You may not want an English translation for this Mexican bar snack. And if you order chapulines in Oaxaca, Mexico, or at Center City’s Tequila’s, you won’t need a translation. These are, undeniably, grasshoppers, complete with antennae. Tequila’s owner David Suro only recently began importing this crunchy Mexican standard, flash-frying the ’hoppers in butter, garlic, lime and tequila, the way he remembers them from his home in Guadalajara. Ask for a bowl of them at the bar; the slightly sweet mahogany bodies are a Spanish-accented answer to peanuts. Or try them wrapped in a corn tortilla with a ballast of chunky guacamole.

Cupcakes

Cupcakes have long been an essential part of American childhood, but leave it to a New York joint, Magnolia Bakery, to elevate the miniature treats to the level of trend. In Philly, kid-pleasing cupcakes have so taken center stage in the snack world that it’s getting hard to find a simple birthday cake. At Brown Betty in Northern Liberties, the family recipe for pound cake informs the rich, thickly iced cupcakes.

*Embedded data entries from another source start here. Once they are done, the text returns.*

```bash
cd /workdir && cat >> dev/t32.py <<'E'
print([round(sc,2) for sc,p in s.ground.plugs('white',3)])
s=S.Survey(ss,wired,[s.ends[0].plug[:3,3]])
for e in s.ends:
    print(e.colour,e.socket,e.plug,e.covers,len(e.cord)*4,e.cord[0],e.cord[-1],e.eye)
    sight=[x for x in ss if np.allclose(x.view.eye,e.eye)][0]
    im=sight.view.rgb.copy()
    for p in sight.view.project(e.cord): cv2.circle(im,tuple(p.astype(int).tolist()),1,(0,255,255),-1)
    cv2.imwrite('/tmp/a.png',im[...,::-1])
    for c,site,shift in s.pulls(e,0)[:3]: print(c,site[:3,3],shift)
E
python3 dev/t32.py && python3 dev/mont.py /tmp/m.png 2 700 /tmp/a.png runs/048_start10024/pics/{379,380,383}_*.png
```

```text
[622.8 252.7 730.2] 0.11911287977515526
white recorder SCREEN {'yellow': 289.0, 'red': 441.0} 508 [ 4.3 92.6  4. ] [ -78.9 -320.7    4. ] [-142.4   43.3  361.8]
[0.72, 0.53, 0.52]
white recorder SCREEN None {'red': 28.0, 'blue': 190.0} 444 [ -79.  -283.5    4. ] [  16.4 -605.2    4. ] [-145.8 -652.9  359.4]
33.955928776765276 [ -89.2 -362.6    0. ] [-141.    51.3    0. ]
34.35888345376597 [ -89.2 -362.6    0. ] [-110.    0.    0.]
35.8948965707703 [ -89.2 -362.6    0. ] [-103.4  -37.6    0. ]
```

And at Center City’s Grocery, chocolate-on-chocolate cupcakes fit snugly into tailored plastic cupcake suitcases.

Panzoratti

Now that Ikea has started serving panzoratti, this onetime Philadelphia favorite, too long overshadowed by its crusty cousins pizza, calzone and stromboli, may make a comeback. The only problem? Ikea calls panzoratti “pizza pockets,” and serves them fast-food-style, from a heat table. It falls to no-frills Vincent’s Pizza in Merchantville to protect the tradition, frying the individual-sized dough shells, stuffed with marinara and handfuls of mozzarella, until the skin blisters, and serving the crisp pizza balloons in waxed paper.

Gaufres

Philly understands waffles as breakfast; they’re a diner standard. But Brussels does us one better with eat-them-anytime, sweet-and-savory gaufres. The gaufres (pronounced “go-fras”) at all three Center City locations of Bonté look like typical waffles, but are made with a thick, yeasty, pearl-sugar-studded dough favored by Belgian street vendors. (Owner Brad Messinger claims to have bought the recipe from a gaufre maker in front of Notre Dame du Finistère.) The waffle is shaped on a hot iron, which darkly caramelizes the exterior while leaving the interior chewy, then served in a paper sleeve.